Slovaquie : cinquième vague de manifestations depuis l’assassinat d’un journaliste
Slovaquie : cinquième vague de manifestations depuis l’assassinat d’un journaliste
Par Arthur Carpentier
Près de 30 000 personnes ont défilé à Bratislava pour demander le départ du chef de la police et réclamer des élections anticipées.
Des bougies sont déposées devant la photo du journaliste Jan Kuciak et de sa compagne Martina Kusnirova, au cours d’une manifestation à Bratislava le 9 mars. / RONALD ZAK/AP
Plus d’un mois après le meurtre par balles du journaliste d’investigation Jan Kuciak et de sa compagne Martina Kusnirova, l’attitude du gouvernement slovaque continue d’alimenter le mécontentement d’une partie de la population. Jeudi 5 avril, pour la cinquième fois, des manifestations ont été organisées dans une douzaine de villes de ce pays de 5,4 millions d’habitants. Dans les rues de la capitale, Bratislava, près de 30 000 personnes ont défilé, selon le quotidien SME. Les slogans lancés contre le gouvernement y ont alterné avec les minutes de silence à la mémoire du reporter et de sa fiancée.
« Nous marcherons encore autant de fois que nécessaire pour obtenir ce que nous réclamons », assure Jan Galik, l’un des organisateurs de Pour une Slovaquie décente, le principal mouvement citoyen à l’origine des manifestations. Les précédents rassemblements, les plus importants depuis ceux qui précipitèrent la chute du régime communiste en 1989, avaient déjà réuni des dizaines de milliers de personnes dans plusieurs villes du pays.

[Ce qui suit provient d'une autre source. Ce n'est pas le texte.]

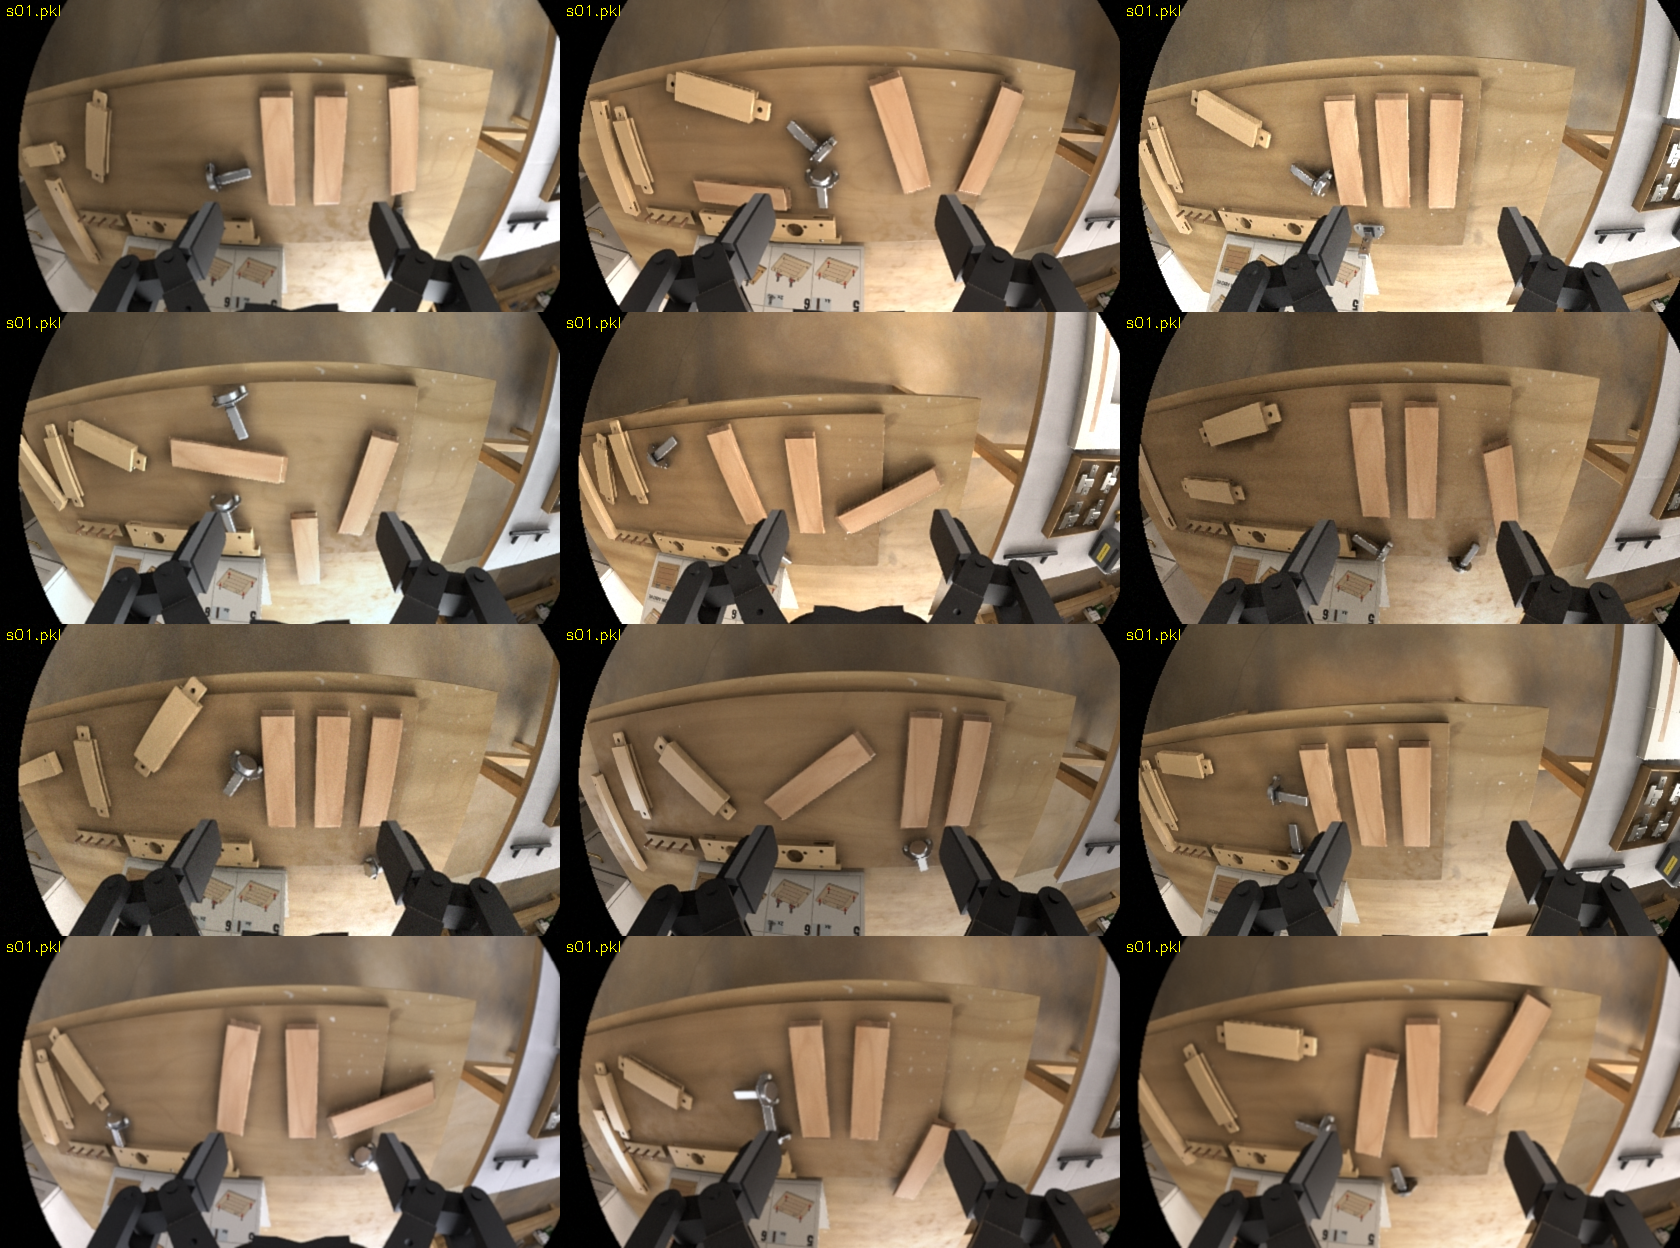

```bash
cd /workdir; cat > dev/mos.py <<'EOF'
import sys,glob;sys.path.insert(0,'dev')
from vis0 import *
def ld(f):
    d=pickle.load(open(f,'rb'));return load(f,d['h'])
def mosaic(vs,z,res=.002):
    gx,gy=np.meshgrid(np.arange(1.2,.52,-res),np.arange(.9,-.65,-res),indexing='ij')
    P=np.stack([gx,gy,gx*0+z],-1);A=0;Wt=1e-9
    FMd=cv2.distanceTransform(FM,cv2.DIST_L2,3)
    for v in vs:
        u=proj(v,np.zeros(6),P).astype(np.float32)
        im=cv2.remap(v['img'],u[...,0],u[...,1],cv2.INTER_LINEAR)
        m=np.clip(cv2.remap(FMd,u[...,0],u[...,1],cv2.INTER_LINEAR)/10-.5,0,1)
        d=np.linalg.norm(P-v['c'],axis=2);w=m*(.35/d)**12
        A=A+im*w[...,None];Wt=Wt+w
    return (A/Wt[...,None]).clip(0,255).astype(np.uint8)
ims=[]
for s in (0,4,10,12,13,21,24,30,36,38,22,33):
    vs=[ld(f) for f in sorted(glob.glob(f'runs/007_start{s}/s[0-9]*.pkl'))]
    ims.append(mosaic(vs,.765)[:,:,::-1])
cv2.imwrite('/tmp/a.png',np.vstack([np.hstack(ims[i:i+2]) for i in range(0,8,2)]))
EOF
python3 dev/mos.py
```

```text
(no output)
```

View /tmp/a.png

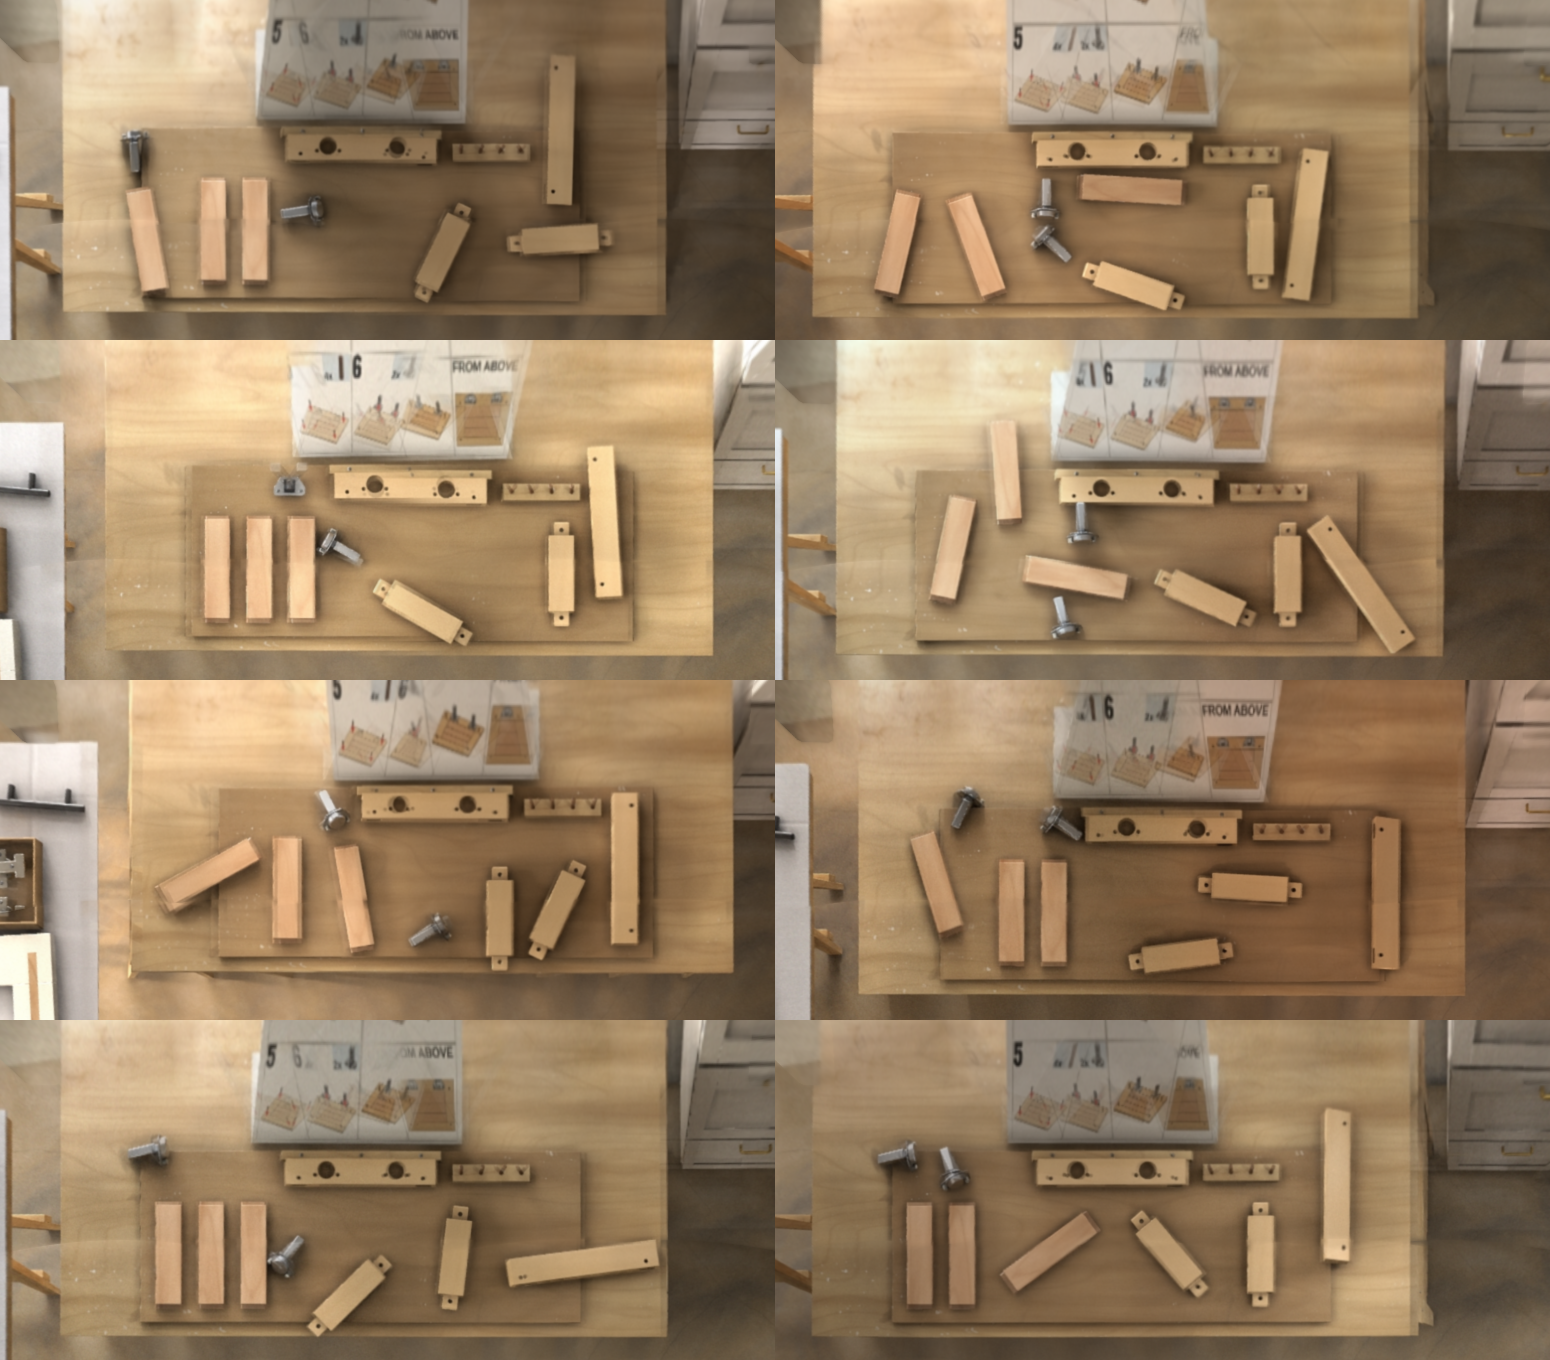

La démission de Robert Fico, premier ministre et homme fort de la Slovaquie, le 14 mars, n’a pas suffi à calmer la contestation. « Nous nous battrons jusqu’à ce qu’à ce que le chef de la police soit remplacé, avec un nouveau processus de sélection dans lequel le ministre de l’intérieur n’a pas son mot à dire », tonne Dominik. Ce Bratislavien participait à sa quatrième manifestation, et souhaite avant tout que soit élucidé le meurtre du reporter. Avant son assassinat, le journaliste enquêtait sur des liens entre la mafia calabraise, en Italie, et les politiques slovaques.
Mais les revendications d’une partie des protestataires vont au-delà de cette simple demande. « La population veut plus de transparence de la part des institutions politiques, estime Daniela, dans le cortège pour la deuxième fois. C’est un sentiment de frustration qui traverse toute la population. »
« Commencer à rétablir la confiance »
La lenteur de l’enquête alimente la méfiance des manifestants envers des institutions déjà décrédibilisées par les scandales de corruption. Le pouvoir judiciaire, quant à lui, est traditionnellement accusé d’être soumis au pouvoir politique. Et l’enquête patine : si le parquet estime que le meurtre de Jan Kuciak a probablement été commandité, la police ne semble avoir identifié aucun suspect.
Le chef de la police, Tibor Gaspar, est jusqu’à présent parvenu à se maintenir à son poste, malgré les critiques sur l’efficacité de ses services et les accusations de conflits d’intérêt. Mais sa démission, réclamée par l’opposition et les manifestants, ne semble plus être qu’une question de jours. Le président, Andrej Kiska, un libéral en froid avec le gouvernement populiste de gauche, l’a lui-même évoquée, en faisant une « question cruciale afin de commencer à rétablir la confiance ».
Une vendeuse vend le magazine de rue Nota Bene. En une, les manifestants réclament le départ du chef de la police Tibor Gaspar pendant la manifestation du 5 avril, à Bratislava. / JOE KLAMAR/AFP
La coalition au pouvoir, au plus bas dans les sondages, se satisferait pleinement d’une telle solution, alors que les appels à des élections anticipées se font de plus en plus pressants et que les liens de plusieurs dirigeants avec le crime organisé ont été exposés. Le ministre de l’intérieur, Robert Kalinak, a servi de premier fusible le 12 mars. Quelques jours plus tard, le premier ministre, Robert Fico, a donc plié à son tour, se résignant à la démission.
Le chef de gouvernement déchu a toutefois obtenu que son successeur soit choisi dans les rangs de son parti (SMER-SD, sociaux-démocrates), et non dans les deux autres partis de la coalition, le SNS (extrême droite) et Most-Hid, formation de la minorité hongroise. Il a surtout écarté la possibilité d’élections anticipées. Une partie de la population voit dans le nouveau premier ministre, Peter Pellegrini, un pantin aux ordres de M. Fico.